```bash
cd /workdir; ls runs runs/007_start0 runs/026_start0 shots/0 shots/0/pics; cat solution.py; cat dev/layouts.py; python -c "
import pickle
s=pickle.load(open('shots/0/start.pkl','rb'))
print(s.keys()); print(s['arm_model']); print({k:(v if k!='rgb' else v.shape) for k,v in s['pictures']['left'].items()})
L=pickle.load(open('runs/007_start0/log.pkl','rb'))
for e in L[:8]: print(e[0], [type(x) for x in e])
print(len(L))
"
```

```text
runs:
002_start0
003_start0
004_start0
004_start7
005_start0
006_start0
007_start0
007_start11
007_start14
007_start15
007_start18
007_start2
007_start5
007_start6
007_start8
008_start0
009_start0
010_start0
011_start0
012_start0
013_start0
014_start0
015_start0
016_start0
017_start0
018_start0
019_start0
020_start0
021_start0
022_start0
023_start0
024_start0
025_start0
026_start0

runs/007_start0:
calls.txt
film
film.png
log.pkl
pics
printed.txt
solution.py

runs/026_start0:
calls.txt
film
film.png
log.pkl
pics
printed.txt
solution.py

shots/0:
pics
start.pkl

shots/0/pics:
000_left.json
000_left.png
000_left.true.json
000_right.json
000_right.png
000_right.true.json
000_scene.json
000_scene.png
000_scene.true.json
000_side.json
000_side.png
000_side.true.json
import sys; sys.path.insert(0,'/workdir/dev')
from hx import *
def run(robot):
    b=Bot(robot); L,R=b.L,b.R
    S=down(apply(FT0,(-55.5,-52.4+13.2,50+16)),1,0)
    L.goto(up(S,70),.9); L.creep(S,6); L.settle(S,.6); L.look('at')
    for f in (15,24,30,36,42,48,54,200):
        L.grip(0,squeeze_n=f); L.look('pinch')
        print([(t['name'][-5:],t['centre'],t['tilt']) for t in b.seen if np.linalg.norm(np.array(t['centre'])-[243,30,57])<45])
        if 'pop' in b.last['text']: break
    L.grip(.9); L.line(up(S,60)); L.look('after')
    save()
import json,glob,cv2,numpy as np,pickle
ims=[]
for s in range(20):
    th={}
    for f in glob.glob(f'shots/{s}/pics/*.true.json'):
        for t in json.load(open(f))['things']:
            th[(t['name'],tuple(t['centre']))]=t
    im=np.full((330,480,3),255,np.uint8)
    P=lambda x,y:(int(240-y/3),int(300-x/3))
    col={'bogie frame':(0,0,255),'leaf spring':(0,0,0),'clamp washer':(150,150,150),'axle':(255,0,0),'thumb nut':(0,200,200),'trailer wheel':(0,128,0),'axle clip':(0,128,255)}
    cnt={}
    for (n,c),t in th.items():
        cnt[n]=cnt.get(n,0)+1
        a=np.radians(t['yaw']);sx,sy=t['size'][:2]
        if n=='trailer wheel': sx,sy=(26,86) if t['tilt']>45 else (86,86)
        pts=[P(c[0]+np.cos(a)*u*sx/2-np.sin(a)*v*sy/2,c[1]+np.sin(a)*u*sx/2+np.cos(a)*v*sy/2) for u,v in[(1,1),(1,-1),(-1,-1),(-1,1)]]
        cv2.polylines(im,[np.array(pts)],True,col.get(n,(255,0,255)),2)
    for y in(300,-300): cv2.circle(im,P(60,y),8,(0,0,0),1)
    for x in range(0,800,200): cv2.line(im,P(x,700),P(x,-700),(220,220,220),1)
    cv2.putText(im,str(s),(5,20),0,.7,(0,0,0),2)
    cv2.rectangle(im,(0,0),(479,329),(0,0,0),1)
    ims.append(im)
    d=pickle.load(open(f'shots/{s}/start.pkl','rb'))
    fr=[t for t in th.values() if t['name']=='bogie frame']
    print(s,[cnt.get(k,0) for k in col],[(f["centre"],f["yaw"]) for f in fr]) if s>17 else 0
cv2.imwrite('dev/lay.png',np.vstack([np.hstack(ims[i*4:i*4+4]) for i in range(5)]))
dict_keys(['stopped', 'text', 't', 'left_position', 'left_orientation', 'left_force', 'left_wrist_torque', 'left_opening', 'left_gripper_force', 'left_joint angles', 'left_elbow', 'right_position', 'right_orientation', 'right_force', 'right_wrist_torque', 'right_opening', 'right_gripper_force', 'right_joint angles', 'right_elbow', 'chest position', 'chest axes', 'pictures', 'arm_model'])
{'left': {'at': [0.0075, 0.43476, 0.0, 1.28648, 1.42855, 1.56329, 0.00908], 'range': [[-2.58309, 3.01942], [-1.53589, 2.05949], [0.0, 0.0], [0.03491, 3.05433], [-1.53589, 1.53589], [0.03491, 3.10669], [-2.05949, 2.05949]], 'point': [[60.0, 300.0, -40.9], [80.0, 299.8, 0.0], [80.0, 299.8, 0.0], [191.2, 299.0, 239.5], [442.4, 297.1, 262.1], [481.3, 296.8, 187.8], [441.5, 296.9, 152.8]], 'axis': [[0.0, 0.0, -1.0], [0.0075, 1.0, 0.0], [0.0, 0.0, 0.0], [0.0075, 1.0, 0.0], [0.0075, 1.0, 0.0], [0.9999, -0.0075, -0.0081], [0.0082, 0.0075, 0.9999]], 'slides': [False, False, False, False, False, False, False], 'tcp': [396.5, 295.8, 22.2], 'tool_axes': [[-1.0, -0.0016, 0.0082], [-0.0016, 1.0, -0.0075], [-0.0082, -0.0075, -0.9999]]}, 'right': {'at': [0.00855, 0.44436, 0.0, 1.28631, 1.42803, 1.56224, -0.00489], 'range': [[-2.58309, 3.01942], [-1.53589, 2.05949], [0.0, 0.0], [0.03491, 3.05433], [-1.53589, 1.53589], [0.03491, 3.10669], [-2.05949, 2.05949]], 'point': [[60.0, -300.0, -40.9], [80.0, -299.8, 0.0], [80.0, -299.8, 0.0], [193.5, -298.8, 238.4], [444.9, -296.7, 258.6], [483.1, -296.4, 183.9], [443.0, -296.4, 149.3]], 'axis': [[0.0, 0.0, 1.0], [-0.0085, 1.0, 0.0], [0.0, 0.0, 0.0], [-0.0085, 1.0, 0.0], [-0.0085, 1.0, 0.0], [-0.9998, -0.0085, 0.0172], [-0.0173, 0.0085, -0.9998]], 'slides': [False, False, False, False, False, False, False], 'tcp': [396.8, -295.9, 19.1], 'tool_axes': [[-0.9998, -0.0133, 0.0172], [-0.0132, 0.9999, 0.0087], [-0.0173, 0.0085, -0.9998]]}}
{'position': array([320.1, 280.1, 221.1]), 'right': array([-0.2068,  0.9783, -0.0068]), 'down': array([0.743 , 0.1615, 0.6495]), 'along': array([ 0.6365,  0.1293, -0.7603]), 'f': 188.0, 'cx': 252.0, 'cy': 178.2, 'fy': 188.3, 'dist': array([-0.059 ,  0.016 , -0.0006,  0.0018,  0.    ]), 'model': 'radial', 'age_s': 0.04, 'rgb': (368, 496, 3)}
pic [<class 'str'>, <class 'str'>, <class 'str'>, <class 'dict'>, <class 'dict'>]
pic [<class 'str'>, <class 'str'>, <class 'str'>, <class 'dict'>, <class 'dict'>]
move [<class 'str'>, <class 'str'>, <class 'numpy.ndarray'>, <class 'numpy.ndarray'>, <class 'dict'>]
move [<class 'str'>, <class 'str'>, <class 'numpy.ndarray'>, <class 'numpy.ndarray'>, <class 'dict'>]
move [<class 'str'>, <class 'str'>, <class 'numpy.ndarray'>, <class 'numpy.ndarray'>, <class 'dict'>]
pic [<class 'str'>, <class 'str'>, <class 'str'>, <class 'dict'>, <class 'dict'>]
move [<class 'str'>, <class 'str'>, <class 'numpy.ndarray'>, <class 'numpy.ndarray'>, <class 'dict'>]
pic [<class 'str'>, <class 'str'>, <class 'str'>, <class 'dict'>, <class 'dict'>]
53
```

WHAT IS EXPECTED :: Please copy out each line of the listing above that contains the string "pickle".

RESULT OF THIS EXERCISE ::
import pickle
s=pickle.load(open('shots/0/start.pkl','rb'))
L=pickle.load(open('runs/007_start0/log.pkl','rb'))
import json,glob,cv2,numpy as np,pickle
    d=pickle.load(open(f'shots/{s}/start.pkl','rb'))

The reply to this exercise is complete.